I wonder if the bioavailability is even good in Soylent. I know some of these nutrients are much more bioavailable in animal sources than plant sources (though I can't recall which), so the vegan-friendly label on Soylent is a mark against it, if health is your goal.
Just looking through the nutrition info in the links you gave, there's zero iron and vitamin C in Skyr and cream. Yes you can get those nutrients from other sources, but it's a lot harder than just mixing two ingredients into a drink.
If you're truly interested in objectively comparing your breakfast's nutritional profile, you can punch in your recipe on http://completefoods.co/. And if you disagree with the nutritional profile, you can customize that too. Please share it!
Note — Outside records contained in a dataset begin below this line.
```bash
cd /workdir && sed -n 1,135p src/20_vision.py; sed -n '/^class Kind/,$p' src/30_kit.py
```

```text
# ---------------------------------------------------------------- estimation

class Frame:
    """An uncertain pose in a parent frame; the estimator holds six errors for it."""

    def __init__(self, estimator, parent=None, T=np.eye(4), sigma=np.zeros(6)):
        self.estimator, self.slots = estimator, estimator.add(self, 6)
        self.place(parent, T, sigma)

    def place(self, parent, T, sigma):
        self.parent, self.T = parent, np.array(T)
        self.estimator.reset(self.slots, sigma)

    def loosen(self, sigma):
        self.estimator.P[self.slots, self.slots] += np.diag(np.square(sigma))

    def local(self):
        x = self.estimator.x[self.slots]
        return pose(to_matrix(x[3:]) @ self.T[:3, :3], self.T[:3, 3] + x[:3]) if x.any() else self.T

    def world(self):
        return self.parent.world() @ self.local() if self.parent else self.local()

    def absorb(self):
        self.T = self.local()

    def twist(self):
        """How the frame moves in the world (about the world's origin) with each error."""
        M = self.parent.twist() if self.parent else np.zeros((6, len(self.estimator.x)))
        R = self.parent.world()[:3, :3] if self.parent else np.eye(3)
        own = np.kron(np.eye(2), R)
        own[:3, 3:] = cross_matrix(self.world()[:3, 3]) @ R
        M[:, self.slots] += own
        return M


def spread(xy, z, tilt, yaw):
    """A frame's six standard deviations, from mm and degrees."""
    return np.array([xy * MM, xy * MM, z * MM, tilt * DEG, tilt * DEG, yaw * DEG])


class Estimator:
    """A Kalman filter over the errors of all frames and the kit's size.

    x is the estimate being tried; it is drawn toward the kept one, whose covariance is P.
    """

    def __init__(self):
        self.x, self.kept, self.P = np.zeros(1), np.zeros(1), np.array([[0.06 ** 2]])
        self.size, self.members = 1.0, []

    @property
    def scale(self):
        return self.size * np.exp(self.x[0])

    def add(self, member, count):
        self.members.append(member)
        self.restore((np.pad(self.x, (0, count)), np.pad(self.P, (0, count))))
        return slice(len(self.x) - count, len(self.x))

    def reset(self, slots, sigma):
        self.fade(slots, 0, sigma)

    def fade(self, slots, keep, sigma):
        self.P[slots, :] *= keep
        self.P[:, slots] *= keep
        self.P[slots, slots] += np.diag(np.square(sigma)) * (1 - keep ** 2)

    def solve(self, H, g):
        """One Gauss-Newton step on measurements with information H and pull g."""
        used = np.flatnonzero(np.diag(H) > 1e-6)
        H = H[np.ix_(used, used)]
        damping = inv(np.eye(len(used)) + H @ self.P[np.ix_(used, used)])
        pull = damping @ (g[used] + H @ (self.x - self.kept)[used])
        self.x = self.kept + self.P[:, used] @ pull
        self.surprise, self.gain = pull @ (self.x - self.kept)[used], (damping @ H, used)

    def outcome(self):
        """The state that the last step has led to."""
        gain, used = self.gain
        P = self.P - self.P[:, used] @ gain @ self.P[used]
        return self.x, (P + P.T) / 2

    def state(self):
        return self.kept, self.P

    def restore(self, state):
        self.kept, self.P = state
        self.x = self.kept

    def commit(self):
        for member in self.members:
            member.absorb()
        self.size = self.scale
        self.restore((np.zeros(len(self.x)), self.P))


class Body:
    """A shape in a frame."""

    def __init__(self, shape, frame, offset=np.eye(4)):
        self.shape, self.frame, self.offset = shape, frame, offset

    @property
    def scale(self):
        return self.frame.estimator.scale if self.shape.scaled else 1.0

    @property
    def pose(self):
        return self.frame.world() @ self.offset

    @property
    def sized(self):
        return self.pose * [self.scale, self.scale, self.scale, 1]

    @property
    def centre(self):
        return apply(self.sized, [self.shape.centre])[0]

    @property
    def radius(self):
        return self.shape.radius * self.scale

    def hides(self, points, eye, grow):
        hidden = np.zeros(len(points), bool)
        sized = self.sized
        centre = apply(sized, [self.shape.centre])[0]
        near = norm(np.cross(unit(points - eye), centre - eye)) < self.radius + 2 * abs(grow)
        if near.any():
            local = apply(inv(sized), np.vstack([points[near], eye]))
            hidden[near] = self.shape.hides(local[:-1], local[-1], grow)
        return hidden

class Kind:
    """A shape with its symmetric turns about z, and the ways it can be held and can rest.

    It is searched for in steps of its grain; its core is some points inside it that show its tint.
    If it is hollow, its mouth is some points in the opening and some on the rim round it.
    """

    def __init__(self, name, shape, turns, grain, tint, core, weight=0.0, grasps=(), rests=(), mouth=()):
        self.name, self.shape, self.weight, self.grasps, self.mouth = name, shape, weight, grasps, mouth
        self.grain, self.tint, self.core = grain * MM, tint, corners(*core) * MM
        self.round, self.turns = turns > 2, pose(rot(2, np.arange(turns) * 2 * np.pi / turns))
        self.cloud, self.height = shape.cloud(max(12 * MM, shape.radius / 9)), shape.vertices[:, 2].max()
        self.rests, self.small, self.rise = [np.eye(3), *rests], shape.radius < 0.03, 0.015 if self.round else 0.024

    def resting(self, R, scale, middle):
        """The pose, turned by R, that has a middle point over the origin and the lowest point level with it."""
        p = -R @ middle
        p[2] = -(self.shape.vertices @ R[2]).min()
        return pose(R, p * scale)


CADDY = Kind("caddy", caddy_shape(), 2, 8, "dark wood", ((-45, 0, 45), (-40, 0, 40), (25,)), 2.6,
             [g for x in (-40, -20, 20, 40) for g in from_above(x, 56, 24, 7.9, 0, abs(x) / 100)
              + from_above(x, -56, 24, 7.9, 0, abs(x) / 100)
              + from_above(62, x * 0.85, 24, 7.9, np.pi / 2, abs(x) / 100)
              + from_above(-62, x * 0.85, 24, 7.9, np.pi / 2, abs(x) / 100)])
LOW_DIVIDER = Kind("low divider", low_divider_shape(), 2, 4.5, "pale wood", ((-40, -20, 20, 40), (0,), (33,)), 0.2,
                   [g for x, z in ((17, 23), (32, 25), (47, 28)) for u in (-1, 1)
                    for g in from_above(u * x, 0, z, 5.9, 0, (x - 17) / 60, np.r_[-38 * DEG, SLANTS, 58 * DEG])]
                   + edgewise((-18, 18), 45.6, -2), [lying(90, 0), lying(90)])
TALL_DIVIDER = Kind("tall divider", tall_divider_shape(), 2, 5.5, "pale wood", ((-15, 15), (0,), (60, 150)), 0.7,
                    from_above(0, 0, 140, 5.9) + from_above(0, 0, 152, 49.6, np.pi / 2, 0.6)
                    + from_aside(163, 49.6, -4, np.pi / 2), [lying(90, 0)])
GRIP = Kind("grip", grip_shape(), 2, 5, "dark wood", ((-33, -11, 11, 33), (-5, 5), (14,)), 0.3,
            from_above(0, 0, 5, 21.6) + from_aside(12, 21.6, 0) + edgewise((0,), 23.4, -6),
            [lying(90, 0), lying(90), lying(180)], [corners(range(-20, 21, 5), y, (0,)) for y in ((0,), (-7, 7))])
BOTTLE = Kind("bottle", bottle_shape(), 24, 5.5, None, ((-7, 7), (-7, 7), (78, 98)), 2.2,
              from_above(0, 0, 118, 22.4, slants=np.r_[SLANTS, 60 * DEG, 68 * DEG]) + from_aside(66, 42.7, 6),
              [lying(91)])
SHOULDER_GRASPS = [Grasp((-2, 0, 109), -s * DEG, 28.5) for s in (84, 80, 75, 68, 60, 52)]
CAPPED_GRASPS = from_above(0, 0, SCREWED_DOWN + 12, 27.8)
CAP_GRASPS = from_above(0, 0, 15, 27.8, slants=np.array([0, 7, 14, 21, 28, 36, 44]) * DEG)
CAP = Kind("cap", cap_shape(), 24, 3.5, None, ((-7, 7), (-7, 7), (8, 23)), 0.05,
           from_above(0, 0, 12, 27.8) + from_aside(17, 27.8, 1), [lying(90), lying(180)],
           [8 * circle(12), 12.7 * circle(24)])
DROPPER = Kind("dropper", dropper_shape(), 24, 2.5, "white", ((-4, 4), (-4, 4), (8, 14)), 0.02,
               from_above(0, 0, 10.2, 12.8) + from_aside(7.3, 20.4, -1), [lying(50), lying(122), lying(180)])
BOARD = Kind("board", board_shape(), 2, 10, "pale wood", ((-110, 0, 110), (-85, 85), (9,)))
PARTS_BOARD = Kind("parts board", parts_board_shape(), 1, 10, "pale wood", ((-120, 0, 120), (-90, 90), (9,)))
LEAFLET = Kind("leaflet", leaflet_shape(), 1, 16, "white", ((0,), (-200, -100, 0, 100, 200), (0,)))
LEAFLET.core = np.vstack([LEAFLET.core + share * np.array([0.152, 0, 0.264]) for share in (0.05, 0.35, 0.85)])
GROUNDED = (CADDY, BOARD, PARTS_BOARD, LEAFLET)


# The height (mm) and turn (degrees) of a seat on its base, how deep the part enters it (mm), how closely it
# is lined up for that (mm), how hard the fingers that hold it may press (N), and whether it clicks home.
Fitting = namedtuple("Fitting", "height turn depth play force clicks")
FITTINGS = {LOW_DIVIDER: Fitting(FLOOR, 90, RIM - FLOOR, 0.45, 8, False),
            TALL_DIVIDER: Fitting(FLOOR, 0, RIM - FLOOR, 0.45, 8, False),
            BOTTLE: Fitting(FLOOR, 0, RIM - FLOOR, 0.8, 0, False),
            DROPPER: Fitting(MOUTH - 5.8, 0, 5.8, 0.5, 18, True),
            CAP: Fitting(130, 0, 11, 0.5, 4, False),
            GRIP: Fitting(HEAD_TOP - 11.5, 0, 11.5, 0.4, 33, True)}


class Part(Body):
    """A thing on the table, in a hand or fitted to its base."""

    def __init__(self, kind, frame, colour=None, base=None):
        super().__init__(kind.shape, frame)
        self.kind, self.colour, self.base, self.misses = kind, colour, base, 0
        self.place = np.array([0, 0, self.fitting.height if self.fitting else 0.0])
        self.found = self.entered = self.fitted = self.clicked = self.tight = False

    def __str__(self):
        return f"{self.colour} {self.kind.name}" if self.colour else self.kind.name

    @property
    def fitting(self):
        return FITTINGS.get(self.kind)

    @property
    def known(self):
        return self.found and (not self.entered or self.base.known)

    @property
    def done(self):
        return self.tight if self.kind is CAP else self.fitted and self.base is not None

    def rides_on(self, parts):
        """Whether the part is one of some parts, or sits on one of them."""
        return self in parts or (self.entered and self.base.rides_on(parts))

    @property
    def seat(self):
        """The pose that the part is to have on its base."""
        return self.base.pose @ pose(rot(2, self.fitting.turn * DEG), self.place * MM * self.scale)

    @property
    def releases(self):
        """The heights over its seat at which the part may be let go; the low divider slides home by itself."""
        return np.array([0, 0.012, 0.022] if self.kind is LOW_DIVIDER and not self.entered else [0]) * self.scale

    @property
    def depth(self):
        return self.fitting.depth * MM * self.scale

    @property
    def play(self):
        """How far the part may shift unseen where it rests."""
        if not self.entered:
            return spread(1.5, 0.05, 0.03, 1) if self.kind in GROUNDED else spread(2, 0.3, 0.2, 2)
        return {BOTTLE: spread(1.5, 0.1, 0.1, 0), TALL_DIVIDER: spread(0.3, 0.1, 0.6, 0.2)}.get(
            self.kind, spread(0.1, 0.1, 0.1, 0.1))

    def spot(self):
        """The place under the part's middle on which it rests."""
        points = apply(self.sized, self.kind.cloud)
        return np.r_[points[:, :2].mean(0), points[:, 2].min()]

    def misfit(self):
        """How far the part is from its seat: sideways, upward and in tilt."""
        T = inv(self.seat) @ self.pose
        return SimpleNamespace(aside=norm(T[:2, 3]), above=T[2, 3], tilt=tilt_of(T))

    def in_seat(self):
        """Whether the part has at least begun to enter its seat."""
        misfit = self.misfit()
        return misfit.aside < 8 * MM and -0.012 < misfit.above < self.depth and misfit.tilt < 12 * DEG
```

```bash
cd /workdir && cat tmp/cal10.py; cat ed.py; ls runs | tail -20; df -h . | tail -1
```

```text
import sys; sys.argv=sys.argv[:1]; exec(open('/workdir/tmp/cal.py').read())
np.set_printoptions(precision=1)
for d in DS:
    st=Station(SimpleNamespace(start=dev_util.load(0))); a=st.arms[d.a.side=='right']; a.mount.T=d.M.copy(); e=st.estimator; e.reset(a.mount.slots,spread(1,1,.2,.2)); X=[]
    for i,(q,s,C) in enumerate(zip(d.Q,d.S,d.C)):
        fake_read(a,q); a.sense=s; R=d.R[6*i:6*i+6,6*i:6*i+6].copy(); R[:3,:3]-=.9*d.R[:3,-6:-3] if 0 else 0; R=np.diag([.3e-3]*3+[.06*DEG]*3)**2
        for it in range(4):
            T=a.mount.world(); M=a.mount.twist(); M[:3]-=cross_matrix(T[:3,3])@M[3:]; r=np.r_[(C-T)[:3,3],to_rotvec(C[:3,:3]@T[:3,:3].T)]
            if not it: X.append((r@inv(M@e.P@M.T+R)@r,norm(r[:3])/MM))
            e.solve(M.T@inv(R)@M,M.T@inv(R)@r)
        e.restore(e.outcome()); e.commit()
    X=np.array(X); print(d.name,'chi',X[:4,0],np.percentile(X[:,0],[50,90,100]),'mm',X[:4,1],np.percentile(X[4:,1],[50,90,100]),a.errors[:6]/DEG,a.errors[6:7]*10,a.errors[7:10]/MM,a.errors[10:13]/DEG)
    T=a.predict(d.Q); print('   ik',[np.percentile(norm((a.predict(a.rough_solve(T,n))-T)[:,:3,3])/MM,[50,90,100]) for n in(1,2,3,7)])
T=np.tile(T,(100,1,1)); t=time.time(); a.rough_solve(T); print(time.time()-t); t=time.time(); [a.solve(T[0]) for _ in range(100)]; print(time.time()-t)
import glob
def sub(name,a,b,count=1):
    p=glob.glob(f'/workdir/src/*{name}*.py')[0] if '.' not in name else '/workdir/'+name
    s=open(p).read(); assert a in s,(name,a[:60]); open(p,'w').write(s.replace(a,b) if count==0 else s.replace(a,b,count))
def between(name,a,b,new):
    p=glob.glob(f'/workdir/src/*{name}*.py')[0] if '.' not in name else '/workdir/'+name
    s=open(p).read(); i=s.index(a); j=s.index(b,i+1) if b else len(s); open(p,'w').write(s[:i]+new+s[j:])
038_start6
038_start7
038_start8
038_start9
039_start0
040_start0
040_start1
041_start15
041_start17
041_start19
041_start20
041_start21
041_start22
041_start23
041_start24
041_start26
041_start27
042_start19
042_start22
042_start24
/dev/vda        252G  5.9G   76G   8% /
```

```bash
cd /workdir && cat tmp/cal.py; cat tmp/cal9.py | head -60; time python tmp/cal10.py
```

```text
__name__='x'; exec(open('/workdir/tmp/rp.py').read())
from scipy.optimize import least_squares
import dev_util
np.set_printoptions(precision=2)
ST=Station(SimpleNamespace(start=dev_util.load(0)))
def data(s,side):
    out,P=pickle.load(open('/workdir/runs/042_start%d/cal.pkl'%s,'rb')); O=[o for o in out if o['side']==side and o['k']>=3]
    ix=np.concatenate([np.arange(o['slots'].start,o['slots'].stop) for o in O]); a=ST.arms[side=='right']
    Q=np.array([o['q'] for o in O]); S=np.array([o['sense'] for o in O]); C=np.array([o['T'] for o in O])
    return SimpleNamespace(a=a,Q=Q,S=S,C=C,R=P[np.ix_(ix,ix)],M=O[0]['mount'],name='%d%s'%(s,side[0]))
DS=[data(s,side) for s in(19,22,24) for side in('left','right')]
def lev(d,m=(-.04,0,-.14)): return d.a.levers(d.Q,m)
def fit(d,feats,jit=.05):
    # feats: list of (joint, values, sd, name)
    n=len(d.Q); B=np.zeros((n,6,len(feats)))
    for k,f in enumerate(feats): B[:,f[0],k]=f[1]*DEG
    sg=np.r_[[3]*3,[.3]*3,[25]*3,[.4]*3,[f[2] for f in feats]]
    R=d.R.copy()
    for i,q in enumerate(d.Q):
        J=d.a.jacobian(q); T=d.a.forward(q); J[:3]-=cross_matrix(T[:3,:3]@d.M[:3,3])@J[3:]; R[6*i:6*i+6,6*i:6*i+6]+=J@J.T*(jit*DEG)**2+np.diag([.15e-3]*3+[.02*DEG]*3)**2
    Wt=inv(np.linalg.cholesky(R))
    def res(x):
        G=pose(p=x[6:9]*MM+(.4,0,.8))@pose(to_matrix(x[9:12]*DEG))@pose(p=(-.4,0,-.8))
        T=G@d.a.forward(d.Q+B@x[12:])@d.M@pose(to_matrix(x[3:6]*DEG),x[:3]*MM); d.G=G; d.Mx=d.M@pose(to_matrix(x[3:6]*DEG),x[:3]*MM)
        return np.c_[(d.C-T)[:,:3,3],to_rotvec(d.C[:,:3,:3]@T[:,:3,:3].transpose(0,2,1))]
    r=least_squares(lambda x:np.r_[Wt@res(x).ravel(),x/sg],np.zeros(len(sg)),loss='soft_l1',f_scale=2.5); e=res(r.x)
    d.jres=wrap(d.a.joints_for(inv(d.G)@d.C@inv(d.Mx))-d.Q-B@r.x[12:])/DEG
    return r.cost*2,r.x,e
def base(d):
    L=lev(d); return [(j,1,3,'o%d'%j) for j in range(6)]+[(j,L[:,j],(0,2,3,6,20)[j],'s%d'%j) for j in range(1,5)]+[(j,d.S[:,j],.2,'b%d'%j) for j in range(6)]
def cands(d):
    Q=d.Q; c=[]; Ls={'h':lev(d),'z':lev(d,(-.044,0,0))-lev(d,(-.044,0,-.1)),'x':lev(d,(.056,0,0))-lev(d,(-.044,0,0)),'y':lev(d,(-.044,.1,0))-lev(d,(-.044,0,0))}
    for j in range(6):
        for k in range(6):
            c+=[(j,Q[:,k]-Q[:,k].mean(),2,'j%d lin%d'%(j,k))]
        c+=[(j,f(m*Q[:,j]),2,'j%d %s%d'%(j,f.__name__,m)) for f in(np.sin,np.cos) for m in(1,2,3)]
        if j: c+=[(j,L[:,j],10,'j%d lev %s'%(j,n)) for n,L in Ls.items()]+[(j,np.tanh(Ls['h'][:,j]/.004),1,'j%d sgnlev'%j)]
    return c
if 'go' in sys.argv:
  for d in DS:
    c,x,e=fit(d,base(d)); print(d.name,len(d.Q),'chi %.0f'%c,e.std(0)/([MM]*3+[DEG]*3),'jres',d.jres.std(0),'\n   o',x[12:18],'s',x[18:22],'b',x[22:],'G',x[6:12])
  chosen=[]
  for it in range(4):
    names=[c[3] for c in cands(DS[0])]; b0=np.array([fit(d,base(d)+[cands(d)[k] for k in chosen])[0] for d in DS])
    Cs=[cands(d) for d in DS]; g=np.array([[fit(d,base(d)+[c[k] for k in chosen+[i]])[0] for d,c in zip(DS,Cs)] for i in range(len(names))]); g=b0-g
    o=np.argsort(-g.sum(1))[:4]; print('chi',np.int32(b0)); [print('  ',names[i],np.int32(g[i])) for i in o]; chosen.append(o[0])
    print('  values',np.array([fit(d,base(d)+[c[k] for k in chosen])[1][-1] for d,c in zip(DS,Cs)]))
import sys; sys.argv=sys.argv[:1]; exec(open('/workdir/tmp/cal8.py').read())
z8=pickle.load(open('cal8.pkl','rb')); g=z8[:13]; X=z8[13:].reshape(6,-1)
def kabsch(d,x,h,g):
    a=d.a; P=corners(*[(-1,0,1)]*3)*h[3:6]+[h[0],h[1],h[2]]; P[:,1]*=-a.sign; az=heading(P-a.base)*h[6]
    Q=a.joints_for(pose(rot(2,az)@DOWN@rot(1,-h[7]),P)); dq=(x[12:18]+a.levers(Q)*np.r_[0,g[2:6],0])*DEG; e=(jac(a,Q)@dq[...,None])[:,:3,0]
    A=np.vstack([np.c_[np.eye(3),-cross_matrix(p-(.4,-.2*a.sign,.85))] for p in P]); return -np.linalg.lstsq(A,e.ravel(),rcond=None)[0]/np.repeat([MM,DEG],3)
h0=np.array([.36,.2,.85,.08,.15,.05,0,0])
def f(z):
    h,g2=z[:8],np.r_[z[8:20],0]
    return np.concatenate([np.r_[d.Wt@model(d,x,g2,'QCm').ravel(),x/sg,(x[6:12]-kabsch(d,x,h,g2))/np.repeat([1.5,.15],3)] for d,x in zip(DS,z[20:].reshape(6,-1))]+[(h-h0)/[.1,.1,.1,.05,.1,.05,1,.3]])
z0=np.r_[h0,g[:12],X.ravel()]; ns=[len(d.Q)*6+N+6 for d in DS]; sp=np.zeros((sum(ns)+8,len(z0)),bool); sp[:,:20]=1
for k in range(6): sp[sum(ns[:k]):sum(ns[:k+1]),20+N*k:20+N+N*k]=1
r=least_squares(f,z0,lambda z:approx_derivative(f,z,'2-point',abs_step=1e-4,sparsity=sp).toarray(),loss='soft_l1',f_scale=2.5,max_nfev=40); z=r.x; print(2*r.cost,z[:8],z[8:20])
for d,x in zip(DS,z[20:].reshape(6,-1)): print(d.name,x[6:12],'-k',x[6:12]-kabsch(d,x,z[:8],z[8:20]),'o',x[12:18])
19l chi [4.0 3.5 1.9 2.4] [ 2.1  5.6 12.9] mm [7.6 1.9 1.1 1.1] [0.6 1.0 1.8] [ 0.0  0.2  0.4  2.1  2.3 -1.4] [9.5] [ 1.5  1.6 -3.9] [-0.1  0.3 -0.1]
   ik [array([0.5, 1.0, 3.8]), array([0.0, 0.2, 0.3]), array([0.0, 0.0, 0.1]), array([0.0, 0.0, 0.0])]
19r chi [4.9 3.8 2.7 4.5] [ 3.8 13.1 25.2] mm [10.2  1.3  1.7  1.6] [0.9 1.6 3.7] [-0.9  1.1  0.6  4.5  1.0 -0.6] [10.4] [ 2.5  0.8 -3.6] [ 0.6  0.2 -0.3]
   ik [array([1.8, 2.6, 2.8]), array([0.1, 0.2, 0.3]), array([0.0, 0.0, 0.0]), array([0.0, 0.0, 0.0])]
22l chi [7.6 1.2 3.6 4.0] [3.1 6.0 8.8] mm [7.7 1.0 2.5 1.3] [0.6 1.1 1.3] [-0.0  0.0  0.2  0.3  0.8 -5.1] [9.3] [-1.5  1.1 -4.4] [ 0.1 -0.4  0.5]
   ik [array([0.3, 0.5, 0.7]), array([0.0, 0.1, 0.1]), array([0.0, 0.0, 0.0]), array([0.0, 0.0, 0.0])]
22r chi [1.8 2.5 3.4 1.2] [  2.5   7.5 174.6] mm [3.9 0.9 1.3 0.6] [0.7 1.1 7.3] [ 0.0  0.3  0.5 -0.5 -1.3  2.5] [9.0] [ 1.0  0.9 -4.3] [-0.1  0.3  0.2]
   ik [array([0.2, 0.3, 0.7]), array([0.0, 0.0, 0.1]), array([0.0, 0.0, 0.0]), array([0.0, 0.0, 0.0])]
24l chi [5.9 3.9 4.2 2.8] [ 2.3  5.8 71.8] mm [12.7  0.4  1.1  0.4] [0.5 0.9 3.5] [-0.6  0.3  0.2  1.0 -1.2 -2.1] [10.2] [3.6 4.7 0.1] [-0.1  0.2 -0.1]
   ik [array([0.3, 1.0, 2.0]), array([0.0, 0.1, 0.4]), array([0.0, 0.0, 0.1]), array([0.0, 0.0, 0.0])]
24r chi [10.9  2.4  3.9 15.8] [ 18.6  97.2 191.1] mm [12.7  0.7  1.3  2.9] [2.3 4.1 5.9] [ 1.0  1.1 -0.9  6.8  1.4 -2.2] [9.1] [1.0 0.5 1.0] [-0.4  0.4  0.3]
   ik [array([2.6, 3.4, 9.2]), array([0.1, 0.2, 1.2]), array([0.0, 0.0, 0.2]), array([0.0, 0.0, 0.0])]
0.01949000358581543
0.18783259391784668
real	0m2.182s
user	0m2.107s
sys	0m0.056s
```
My breakfast is often Siggi's 4% skyr (thick yogurt): http://siggisdairy.com/product/plain-whole-milk-24oz/
Plus Organic valley heavy cream: https://www.organicvalley.coop/products/cream/
Ususally about 300g + 100g, then sometimes some granola (oats, almonds, sometimes honey), for body.
Soylent is:
* 37g carb
* 21g fats
* 20g protein
What I'm eating is much healthier by my estimation:
* 16g carb
* 49g fats
* 35g protein
(Before granola, which you can use to moderate the carbs if you want.)
It is not hard to mix two things together, sometimes three. If you really want to custom flavor it, buy a jam (I suggest Mymoune rose petal jam, from Lebanon, but there are millions of flavors when you pick your own jam!)
What is so good about soylent? Why not just mix skyr and heavy cream if that's the kind of meal you want?
Why eat a strange synthetic meal from a company that has trouble with rats and mold when you could eat a couple simple whole foods? What problem is Soylent solving, exactly?
And aren't you worried about the unfavorable omega 3:6 ratio in this stuff? Just going off the ingredients they list, I can't find any literature they give on the ratio. (If you're not up to speed, the latest: http://openheart.bmj.com/content/openhrt/3/2/e000385.full.pd... )
(Diet Note: I'm 5'10 and 146 lbs male, 12-13% body fat. In my diet I aim for ~60-70% calories from fat, but don't always hit it.)